Many families of children with autism are given behavior strategies before anyone talks about the most important piece first: 

Is the child’s nervous system regulated enough to learn, communicate, or cope in that moment? 

At Project Regulation, we believe skill building starts with nervous system support — not behavior correction. 

That’s what Regulation First really means. 
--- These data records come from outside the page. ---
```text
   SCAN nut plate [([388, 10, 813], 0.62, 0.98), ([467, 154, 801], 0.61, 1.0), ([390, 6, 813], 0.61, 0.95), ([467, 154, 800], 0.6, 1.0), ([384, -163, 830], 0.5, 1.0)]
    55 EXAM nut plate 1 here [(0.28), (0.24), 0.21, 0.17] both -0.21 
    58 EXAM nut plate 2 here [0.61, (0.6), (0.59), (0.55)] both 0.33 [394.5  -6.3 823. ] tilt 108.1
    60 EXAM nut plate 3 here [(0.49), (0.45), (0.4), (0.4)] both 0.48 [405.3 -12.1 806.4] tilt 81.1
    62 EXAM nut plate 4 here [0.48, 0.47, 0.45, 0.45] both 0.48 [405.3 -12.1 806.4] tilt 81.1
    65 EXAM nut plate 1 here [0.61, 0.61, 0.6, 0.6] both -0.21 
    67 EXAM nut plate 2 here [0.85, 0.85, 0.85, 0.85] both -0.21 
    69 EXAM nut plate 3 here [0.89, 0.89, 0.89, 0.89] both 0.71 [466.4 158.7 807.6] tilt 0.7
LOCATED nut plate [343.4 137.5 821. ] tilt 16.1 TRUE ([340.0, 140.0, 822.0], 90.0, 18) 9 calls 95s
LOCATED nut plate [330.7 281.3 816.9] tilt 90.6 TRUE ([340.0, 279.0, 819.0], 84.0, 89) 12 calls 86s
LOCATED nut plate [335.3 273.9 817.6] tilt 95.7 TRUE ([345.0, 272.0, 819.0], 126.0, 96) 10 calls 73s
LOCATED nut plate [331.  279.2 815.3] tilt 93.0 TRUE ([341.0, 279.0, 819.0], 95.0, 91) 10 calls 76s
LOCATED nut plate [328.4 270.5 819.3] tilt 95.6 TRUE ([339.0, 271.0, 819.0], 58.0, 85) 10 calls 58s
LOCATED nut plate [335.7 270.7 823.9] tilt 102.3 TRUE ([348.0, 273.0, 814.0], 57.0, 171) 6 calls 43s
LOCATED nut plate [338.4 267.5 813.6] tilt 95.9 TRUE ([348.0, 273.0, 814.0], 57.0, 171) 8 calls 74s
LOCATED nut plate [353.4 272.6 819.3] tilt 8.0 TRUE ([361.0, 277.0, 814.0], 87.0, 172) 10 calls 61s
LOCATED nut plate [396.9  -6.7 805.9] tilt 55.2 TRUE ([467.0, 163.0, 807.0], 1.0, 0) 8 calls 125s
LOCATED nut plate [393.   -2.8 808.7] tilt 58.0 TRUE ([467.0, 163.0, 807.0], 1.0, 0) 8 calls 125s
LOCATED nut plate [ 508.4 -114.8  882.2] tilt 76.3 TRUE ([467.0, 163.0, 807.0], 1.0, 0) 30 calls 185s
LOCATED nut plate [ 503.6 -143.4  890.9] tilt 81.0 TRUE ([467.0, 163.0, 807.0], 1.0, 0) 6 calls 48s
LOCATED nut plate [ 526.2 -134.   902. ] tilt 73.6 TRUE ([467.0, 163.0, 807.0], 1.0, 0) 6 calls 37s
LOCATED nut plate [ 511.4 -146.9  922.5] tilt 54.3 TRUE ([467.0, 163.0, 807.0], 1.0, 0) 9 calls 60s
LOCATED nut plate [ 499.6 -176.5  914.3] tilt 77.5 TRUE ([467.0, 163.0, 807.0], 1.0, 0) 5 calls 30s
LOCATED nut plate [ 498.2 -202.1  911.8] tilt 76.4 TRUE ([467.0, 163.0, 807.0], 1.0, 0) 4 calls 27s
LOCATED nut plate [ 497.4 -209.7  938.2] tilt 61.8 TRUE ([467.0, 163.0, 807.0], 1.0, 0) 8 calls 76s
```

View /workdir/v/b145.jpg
Why Regulation Has to Come Before Learning 

From a brain and neuroscience standpoint, the brain has one main job before anything else: 

Keep the body safe. 

When a child feels overwhelmed — from noise, demands, transitions, communication stress, or internal discomfort — the brain shifts into survival mode. 

When that happens: 

  • Learning drops. 
  • Language drops. 
  • Impulse control drops. 
  • Problem solving drops. 

This is not defiance. 
This is not bad behavior. 
This is a nervous system doing its job.

What Dysregulation Can Actually Look Like 

Dysregulation is not always obvious. 

For children with autism, it may look like: 

  • ⁠Meltdowns 
  • Shutdowns 
  • ⁠Running or avoiding 
  • ⁠Loud vocalizing 
  • Hitting or throwing 
  • Seeming to “ignore” directions 
  • Sudden fatigue or withdrawal 

These are not personality flaws. They are nervous system signals. 

Regulation First Support 

Focuses on helping the body feel safe and organized first. 

You might hear: 

“I see your body is overwhelmed.” 
“You’re safe. I’m here.” 
“Let’s help your body calm down first.” 

Once regulated, children are much more able to: 

  • Learn 
  • Communicate 
  • Follow directions 
  • Practice new skills 

What Regulation First Looks Like in Real Life

At Home 

  • Predictable routines 
  • Recovery time after school 
  • Movement and sensory outlets 
  • Parent co-regulation 

At School 

  • Sensory supports 
  • Processing time 
  • Movement access 
  • Predictable transitions 
  • Regulation spaces 

In the Community 

  • Sensory aware environments 
  • Clear expectations 
  • Flexible pacing when possible 

The Truth Many Families Aren’t Told 

You cannot discipline a nervous system into regulation. 
You cannot reward overwhelm out of a brain. 
You cannot teach skills when the brain is in survival mode. 

But you can build regulation capacity over time. 

Regulation First Is NOT “No Boundaries” 

Regulation First is not permissive parenting. 
It is not ignoring unsafe behavior. 
It is not lowering expectations. 

It is building the neurological foundation that makes expectations possible.